Abstract

Riparian vegetation is a geophysical driver influencing the formation of fluvial landforms through interactions with the flow field, sediment entrainment, transport and deposition processes. At the same time, hydrogeomorphic processes regulate the riparian vegetation community by exerting selective pressures and setting the physical template on which vegetation develops. Many of the species ascribed to the Salicaceae family bear a set of traits that makes them extremely well suited to riparian habitats, allowing this family to out-compete other riparian woody genera to become the dominant woody-vegetation family in the Northern hemisphere and to quickly expand beyond their native range. The complex entanglement between the riparian Salicaceae and hydrogeomorphic processes has been acknowledged by several conceptual models, but the physical process thresholds affecting Salicaceae are perceived as uncertain. This uncertainty partly reflects the fact that, despite the publication of quantitative observations by many researchers, to date there has been no attempt to collate and compare these results in a comprehensive review. We aim to contribute to filling this gap by summarising findings from a large array of published studies.
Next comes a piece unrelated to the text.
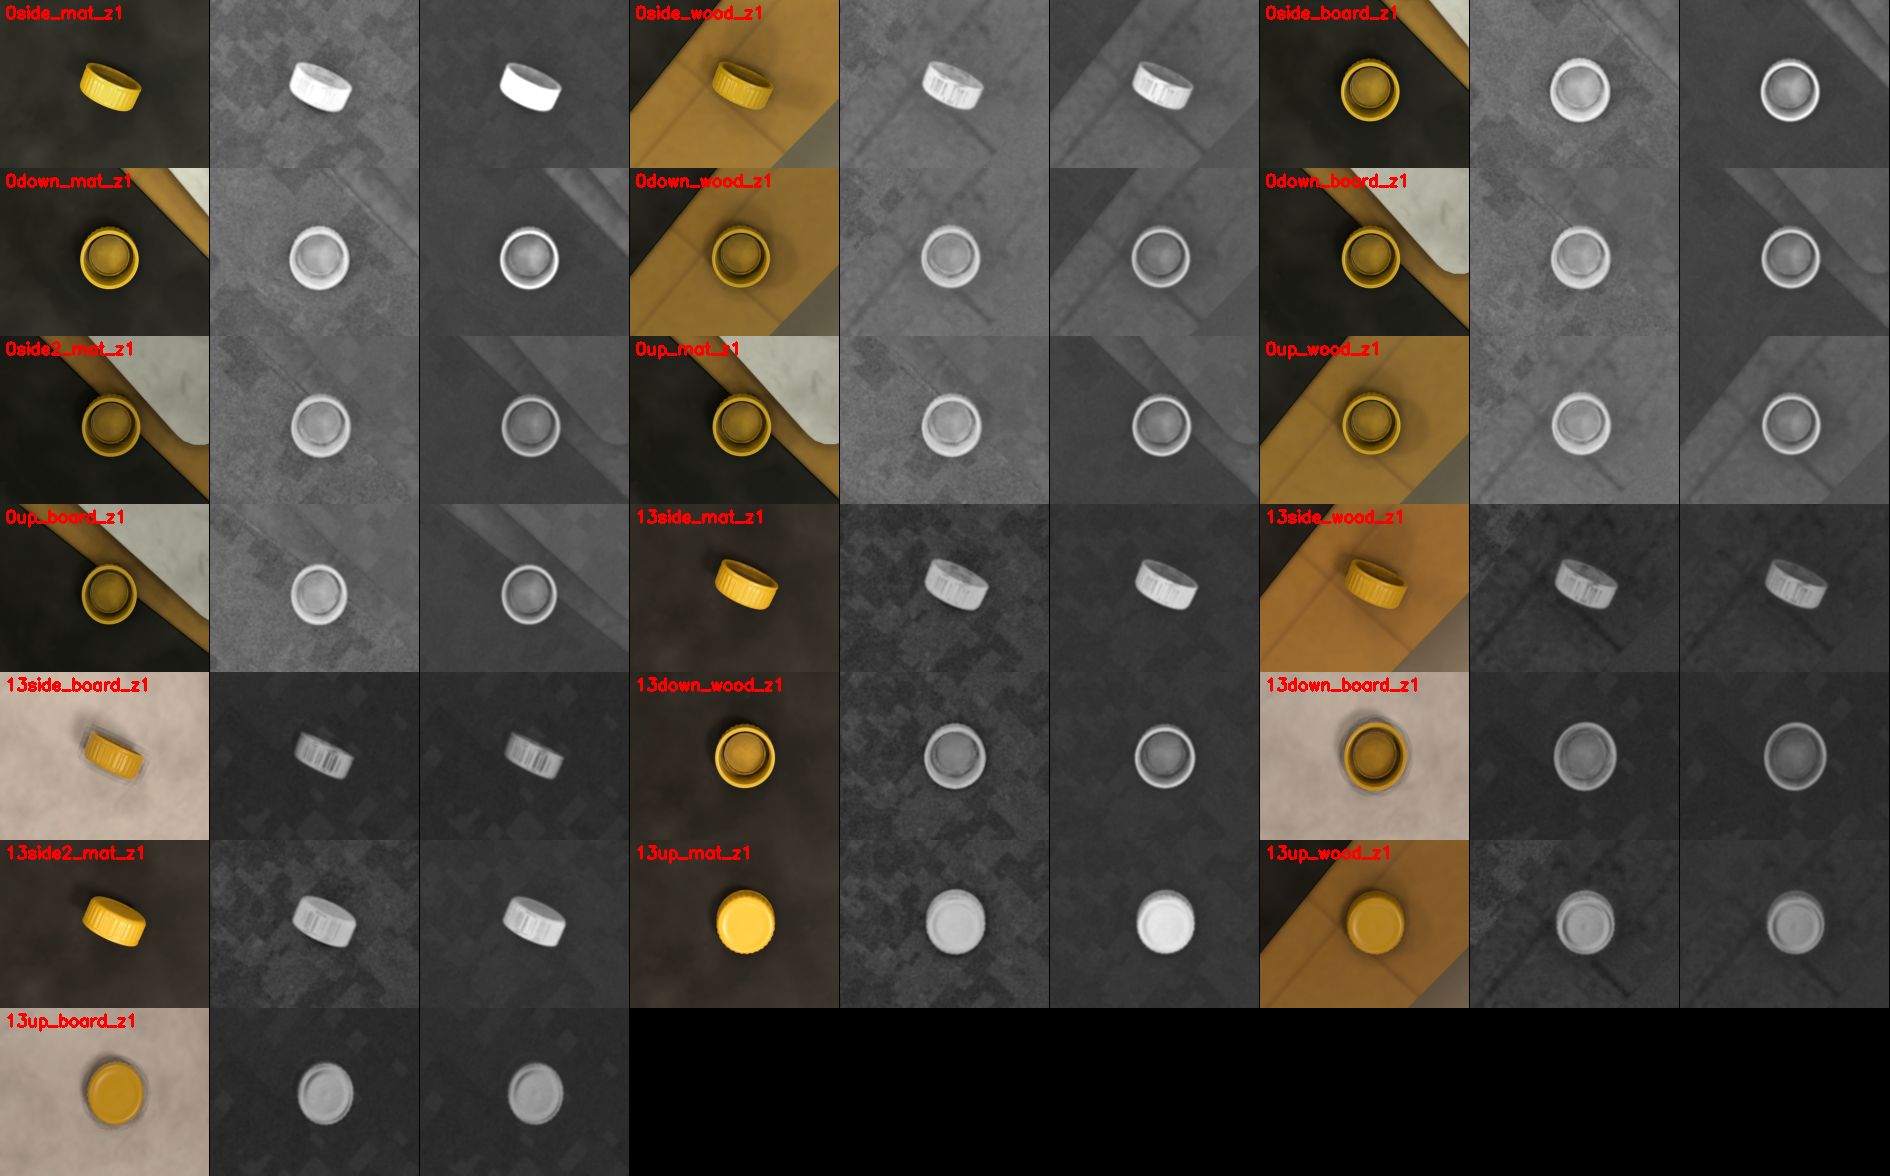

In particular, we focus on quantification of the physical processes that trigger riparian vegetation responses, emphasising the Salicaceae.The first section of the review defines a conceptual hierarchy of the processes entwining Salicaceae and hydrogeomorphic processes and the second part considers Salicaceae feedbacks on fluvial processes. These are followed by a third, more developed, section, focussing on findings from published studies concerned with hydromorphic process feedbacks on the Salicaceae. In contrast to previous research that has conceptualised vegetation-fluvial processes, this review is concerned with identifying explicit thresholds that can be used to support predictions of river system functioning and to parameterize numerical models that attempt to replicate riparian vegetation and hydrogeomorphic process interactions.